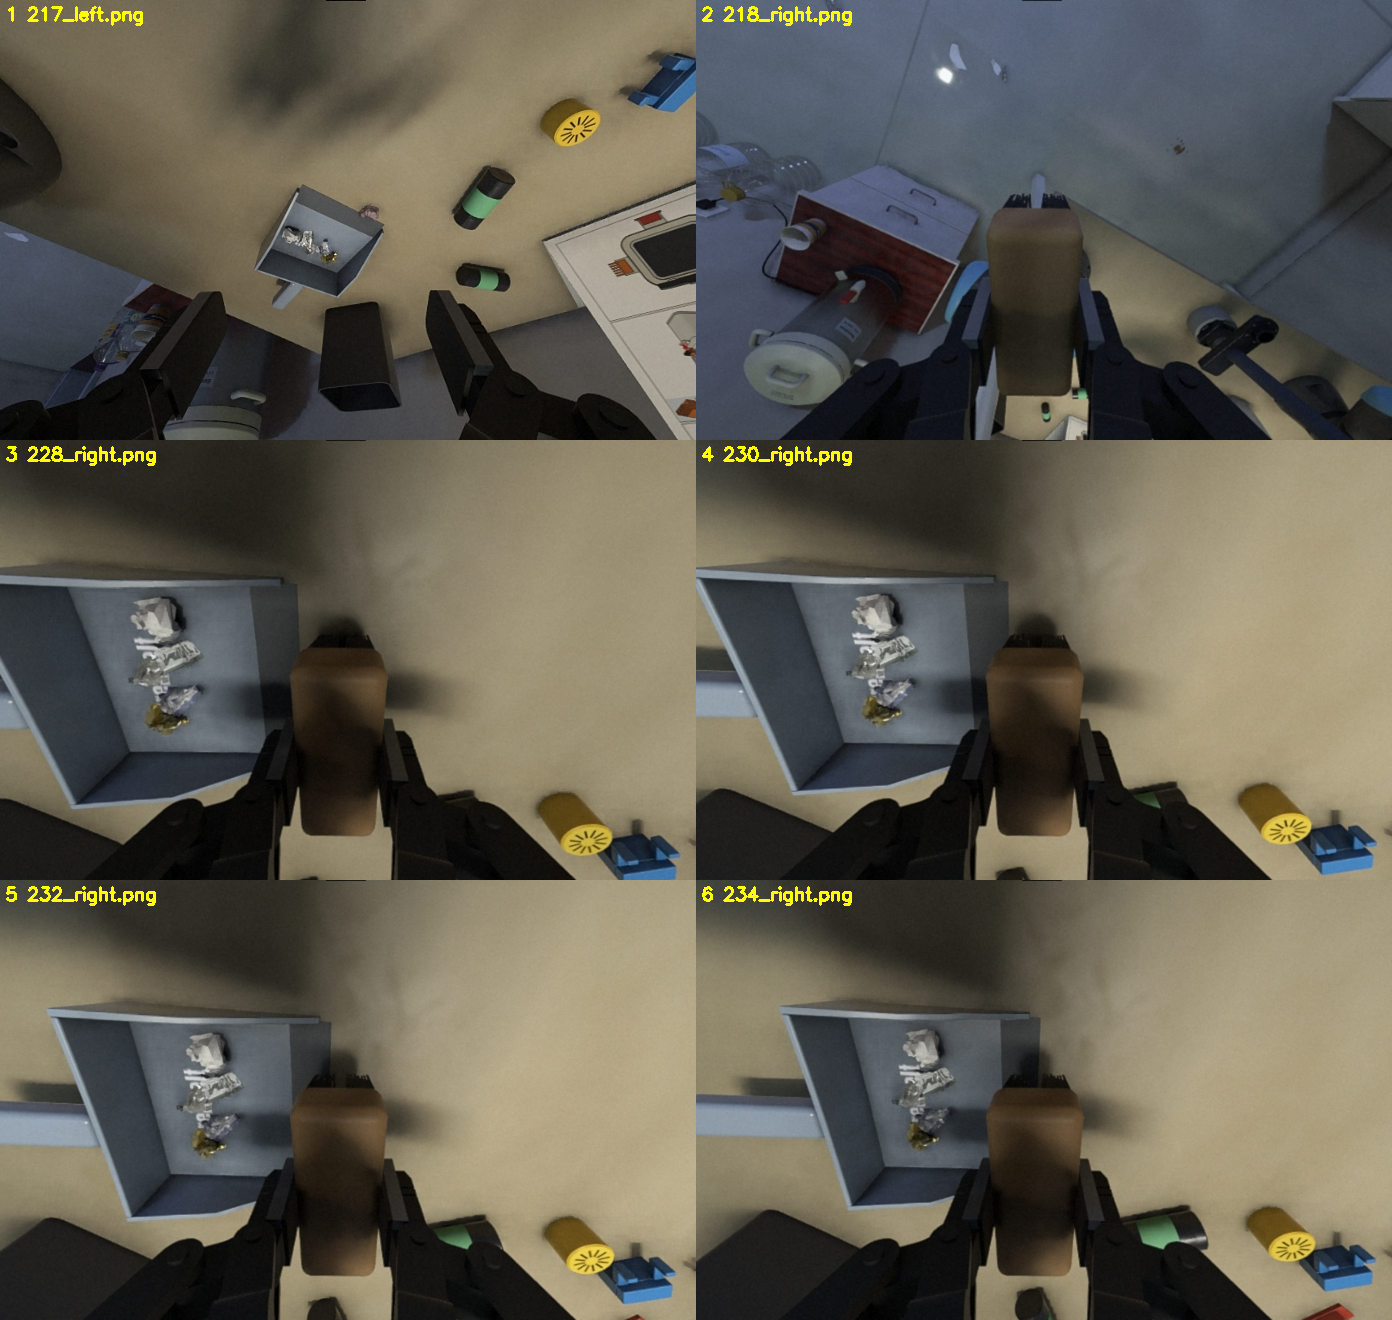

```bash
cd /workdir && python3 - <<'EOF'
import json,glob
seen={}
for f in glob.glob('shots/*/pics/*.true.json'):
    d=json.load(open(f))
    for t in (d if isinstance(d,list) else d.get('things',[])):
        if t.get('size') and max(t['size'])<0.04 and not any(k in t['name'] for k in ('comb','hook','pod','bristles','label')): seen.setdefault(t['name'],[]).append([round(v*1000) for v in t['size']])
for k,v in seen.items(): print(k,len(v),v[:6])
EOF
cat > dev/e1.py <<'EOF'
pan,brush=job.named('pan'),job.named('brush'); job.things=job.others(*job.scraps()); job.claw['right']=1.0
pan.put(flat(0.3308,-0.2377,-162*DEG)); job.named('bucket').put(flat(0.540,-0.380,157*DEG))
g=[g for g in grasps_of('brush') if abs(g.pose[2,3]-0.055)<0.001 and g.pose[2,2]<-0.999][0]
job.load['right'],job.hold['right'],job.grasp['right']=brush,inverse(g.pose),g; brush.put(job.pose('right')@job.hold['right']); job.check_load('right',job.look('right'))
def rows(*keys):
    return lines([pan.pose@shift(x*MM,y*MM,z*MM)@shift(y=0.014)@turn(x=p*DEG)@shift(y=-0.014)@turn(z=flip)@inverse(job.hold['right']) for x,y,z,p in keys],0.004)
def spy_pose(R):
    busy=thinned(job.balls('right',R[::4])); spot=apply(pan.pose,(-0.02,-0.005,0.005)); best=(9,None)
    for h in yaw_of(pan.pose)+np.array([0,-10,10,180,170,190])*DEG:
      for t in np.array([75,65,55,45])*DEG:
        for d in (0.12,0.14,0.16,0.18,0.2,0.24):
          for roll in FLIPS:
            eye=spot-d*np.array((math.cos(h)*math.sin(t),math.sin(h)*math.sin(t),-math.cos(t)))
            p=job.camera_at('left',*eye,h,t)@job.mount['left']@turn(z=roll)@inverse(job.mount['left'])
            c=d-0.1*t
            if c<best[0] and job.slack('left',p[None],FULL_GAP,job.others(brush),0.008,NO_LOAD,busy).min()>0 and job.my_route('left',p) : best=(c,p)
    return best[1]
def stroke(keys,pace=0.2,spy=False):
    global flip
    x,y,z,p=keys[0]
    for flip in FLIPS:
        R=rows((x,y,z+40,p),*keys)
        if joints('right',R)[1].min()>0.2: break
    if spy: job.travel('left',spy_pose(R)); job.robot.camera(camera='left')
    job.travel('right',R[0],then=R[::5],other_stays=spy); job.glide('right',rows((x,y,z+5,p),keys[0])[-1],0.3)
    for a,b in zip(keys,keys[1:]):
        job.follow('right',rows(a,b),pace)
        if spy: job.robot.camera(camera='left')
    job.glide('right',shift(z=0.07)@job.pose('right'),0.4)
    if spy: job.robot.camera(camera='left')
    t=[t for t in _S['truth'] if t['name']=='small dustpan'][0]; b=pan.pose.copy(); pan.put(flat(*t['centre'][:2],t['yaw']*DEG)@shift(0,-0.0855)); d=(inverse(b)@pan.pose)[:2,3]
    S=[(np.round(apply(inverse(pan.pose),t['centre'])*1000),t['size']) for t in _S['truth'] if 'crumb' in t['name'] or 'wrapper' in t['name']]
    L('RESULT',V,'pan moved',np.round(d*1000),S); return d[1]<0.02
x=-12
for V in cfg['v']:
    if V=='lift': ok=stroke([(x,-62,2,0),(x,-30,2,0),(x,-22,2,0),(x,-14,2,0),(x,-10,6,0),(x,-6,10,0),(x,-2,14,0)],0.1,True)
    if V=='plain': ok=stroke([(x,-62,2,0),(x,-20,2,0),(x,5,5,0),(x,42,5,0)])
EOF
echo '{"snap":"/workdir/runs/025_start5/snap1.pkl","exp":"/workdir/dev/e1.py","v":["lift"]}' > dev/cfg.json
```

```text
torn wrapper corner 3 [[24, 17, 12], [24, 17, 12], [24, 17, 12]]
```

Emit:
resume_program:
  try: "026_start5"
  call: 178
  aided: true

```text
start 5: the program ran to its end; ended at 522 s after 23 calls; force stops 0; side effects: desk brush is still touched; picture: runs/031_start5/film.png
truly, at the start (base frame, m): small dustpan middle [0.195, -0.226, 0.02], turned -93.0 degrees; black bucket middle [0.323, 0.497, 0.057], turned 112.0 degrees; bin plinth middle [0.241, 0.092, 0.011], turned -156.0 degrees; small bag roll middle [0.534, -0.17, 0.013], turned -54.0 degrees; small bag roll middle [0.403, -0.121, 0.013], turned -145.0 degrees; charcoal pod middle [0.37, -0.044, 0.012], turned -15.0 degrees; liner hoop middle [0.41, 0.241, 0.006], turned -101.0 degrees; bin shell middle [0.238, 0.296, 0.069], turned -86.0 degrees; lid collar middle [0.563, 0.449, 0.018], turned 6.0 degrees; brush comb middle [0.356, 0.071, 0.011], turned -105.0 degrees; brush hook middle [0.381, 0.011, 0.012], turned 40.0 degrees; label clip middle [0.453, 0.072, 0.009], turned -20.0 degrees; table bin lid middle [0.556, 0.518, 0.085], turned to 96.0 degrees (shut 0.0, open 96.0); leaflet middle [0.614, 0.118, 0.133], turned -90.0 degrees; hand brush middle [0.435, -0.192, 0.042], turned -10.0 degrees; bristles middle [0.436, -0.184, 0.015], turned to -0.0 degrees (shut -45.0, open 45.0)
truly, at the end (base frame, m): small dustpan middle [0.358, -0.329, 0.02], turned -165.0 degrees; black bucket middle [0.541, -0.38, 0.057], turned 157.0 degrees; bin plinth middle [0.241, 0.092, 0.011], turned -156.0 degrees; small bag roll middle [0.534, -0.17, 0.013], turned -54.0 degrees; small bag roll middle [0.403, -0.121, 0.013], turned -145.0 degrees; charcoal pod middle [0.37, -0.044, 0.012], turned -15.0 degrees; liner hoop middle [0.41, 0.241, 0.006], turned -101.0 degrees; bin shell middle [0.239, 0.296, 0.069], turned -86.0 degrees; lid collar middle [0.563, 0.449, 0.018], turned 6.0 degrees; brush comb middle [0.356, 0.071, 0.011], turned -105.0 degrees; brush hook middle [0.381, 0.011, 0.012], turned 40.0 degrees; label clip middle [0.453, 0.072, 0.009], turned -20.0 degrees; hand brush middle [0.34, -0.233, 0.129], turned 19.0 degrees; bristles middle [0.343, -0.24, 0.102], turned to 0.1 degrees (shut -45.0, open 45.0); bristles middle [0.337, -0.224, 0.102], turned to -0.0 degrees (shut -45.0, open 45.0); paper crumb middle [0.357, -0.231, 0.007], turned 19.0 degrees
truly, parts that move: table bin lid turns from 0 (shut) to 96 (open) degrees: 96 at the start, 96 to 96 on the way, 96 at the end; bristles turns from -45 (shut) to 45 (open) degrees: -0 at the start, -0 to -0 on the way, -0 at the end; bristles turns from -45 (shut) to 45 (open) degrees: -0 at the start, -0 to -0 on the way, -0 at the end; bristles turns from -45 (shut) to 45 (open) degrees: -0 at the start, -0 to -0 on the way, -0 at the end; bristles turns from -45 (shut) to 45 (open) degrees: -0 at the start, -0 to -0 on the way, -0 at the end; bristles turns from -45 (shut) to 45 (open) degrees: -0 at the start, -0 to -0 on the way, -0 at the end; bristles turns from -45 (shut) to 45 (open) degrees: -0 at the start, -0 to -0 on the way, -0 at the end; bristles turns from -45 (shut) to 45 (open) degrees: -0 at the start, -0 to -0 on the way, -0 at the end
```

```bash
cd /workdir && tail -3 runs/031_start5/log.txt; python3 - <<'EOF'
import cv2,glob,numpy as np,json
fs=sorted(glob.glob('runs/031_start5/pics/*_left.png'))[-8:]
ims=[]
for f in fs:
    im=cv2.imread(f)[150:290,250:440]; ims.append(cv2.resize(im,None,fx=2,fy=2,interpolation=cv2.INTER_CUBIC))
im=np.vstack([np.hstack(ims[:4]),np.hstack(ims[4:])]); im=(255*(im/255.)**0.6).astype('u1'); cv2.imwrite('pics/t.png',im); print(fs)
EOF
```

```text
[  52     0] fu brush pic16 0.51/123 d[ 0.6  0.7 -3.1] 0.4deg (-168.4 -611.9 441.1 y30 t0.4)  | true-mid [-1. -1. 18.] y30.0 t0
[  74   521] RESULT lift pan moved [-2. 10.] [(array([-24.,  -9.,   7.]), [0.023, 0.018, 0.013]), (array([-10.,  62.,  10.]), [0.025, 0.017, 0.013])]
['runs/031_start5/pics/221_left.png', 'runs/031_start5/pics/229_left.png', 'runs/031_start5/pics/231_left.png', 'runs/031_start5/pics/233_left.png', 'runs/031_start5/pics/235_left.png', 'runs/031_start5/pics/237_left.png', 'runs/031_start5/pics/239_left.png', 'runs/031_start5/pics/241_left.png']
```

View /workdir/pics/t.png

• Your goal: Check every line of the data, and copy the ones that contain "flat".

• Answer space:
pan.put(flat(0.3308,-0.2377,-162*DEG)); job.named('bucket').put(flat(0.540,-0.380,157*DEG))
    t=[t for t in _S['truth'] if t['name']=='small dustpan'][0]; b=pan.pose.copy(); pan.put(flat(*t['centre'][:2],t['yaw']*DEG)@shift(0,-0.0855)); d=(inverse(b)@pan.pose)[:2,3]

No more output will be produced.